Разговор затухал, становился все неприятней и скучнее.

Скрипнула дверь, на пороге появилась Томка, жена Клима, молодая, пухлая, сонная; пошла за дом, звеня пустым ведром.

– Томка! – крикнул ей вдогонку Клим. – Накорми индюков! Я тут с Петровичем.

Раньше, в первое лето, заходил Петрович чаще, все хотел услышать от Клима что-нибудь интересное про птиц и зверей, сам расспрашивал не раз.

– А что про них рассказывать? – отвечал Клим. – Вот выберемся на охоту и посмотрим, где тут что живет. Самая дичь в твоем обходе: архары, теки, кеклики, а джейраны больше по равнине ходят. Здесь у меня фазаны да зайцы, джейраны держатся…

Больше ничего и не рассказал, а надеялся Василий Петрович на иной разговор: серьезный, обстоятельный, неторопливый. Но потом уж и не рассчитывал, понял, что другим обеспокоен сосед.
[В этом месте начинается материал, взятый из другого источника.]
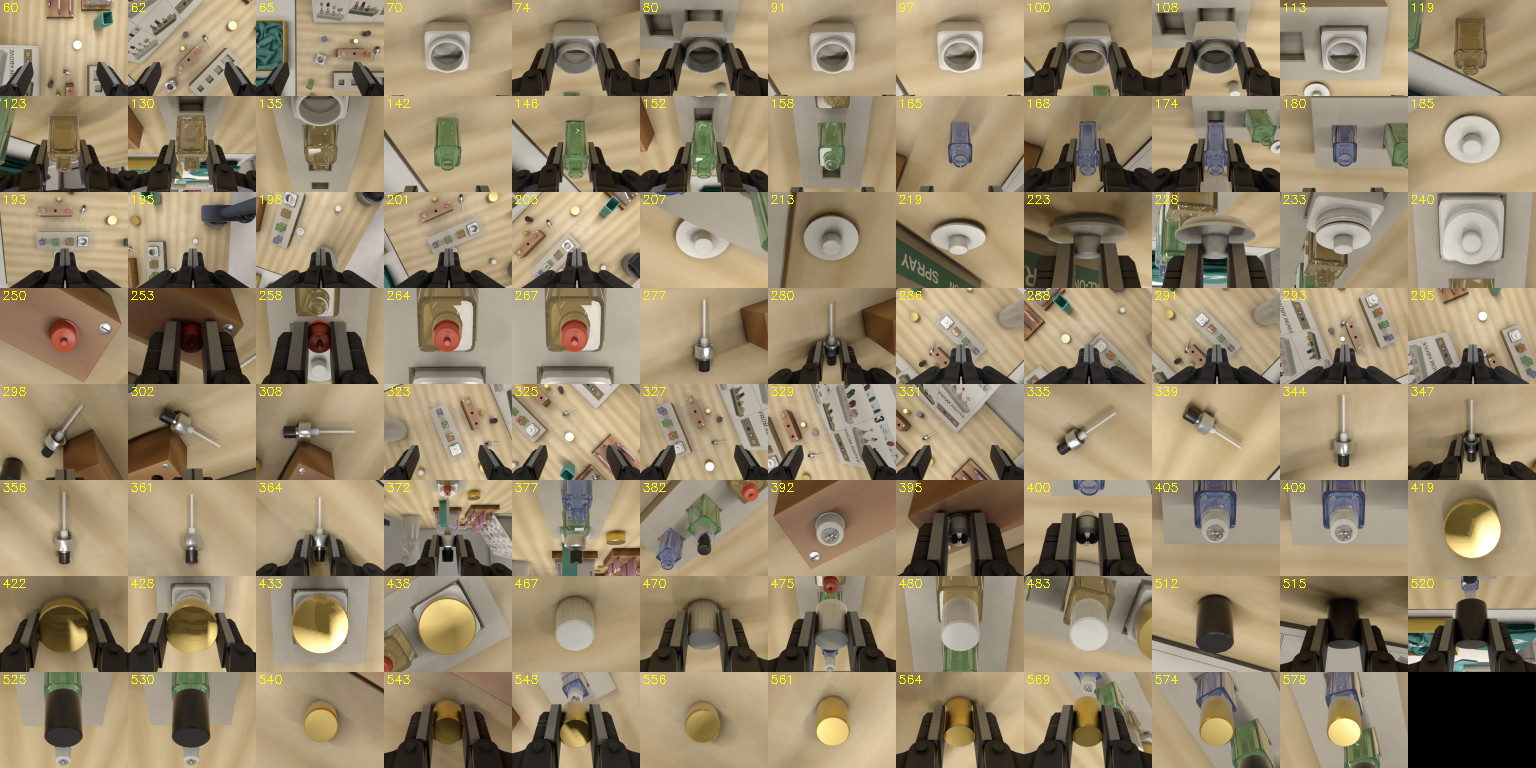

Где-то достал Клим раму автомашины да старый двигатель, а через два года собрал восьмиместный «газик» кофейного цвета. С «волговским двигателем», как говорил сам Клим. А однажды, когда Василий Петрович сказал, что слышал выстрелы у реки, Клим его успокоил:

– Ремзаводские приезжали, я разрешил.

– Разрешил?

Клим взглянул исподлобья, усмехнулся.

– Обязан, Петрович. Машину собирали вместе. А я на ней государственную службу несу. Личного транспорта не жалею для общего дела!

Тогда не сдержался, Василий Петрович и сказал, что думал:

– Неправильно ты живешь, Клим! Со всех сторон неправильно. Когда службу несешь, если у тебя на уме скотина, да корм, да прибыль? В твои годы по-другому бы жить…

– Сначала надо материальную базу устроить, а уж потом… – Клим улыбался, откровенно потешаясь над Василием Петровичем.

– Потом? Что потом?

– А потом буду жить. Машина есть. Деньги есть. Я за рулем, но я не шофер, Петрович, нет. Я – частник. – Клим хохотал.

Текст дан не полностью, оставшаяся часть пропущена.